Almost all of the artists who share this style have come through Glasgow School of Art’s Master of Fine Art (MFA) course in recent years, and although their work spans a broad spectrum of meaning, they share a sensibility for the inexpensive, hand-made, intuitive look. I call it the Scribble Aesthetic. Felt pens, coloured pencils and biros are the favoured tools, on basic materials such as foolscap and graph paper, pinned or taped casually to the wall. Traditional draughtsmanship is replaced by faux-naïvety, but the content is often far from innocent.

Cue David Shrigley. Although he won’t admit it, there’s a good chance that the Glasgow artist’s international success over the last decade has led directly to the current explosion of scribbling. His absurd cartoons are all first drafts, complete with spelling mistakes and messy corrections, in a drawing style which Adrian Searle once winningly described as “crappy penmanship”. I asked the artist why he is so scribbly. “It's the easiest way for me to express my ideas”, Shrigley told me. “It is an attempt to get rid of all the things that are unimportant in saying what I have to say.”

These unimportant things – craftsmanship, finish, beauty – are highly loaded values, which students on Glasgow’s MFA are taught to question. Indeed, for adherents to the Scribble Aesthetic, they are probably dirty words. “I think the artists are saying that things are work in progress,” says Francis McKee, tutor on the MFA. “Part of what they’re trying to do is emphasize the unfinished quality of things, which has come up quite a few times in the 20th century: Duchamp said that one of his works was definitively ‘unfinished’. That was the start of it all really.”

While some would label these doodles as ugly and false, others find charm in their directness. There is no forced loveliness here: like children’s drawings, they penetrate the smog of pragmatism which suffocates the adult world. Some – like Dove and Tompkins – aim for a fundamental aesthetic purity which antecedes prescribed ways of seeing, while others – like Sherry and Shrigley – use their scribbles as a form of attack.

In a world whose markets, governments and even wars are run by PR teams, it seems probable that the Scribble Aesthetic has emerged in direct response to the impersonal corporate spin machine.
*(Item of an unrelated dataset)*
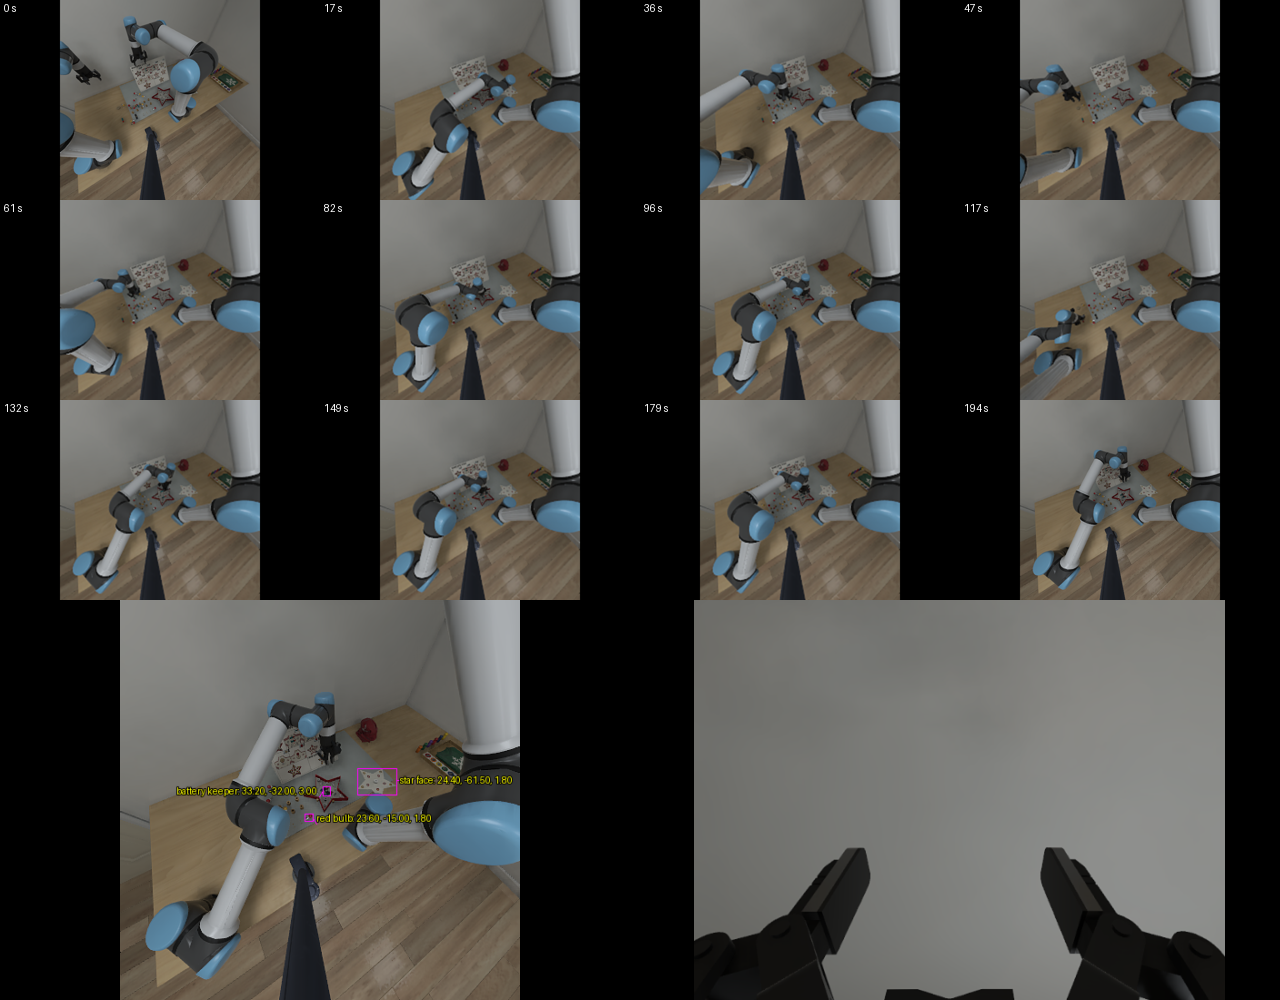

Take the National Cultural Strategy for instance – a glossy publication full of finely honed words and pictures, but very little actual content. If the document was stripped naked of its corporate terminology and high-res images, and reduced to its first draft, then there might be some real communication.

Fiona Robertson, artist and tutor at Glasgow, agrees. “It’s more about the individual rather than the corporate identity, or branding”, she says. “It’s a return to the handmade, especially in installation work . . . It’s pointing to the intimate, or to another world that isn’t this corporate world, in quite an extreme way.”

This intimacy is one of the defining features of the Scribble Aesthetic. The drawing is so intuitive that sometimes it appears to be automatic. Automatic drawing – where your subconscious does the thinking – was a favourite of Surrealists like André Breton at the height of Freud’s popularity. In fact, Breton’s early definition of Surrealism in 1922 might equally apply to the Scribble Aesthetic: “It is the dictation of thought, free from the exercise of reason, and every aesthetic or moral preoccupation.” The Surrealists’ original aims have long been sunk in the mire of popular confusion, but perhaps in some small way they have resurfaced in Glasgow.

Despite the positive ramifications of this new style, there is also a more negative possibility. Could the Scribble Aesthetic be a sort of existential acceptance that virtuosity has been achieved – by Leonardo, Rothko, et al – and there’s no point trying to surpass it any more? Could we be floundering in the mire of aesthetic inadequacy and searching for a new way forward? I should have known what kind of response that question would provoke in David Shrigley: “Or maybe,” he teased, “I'm not very good at drawing.”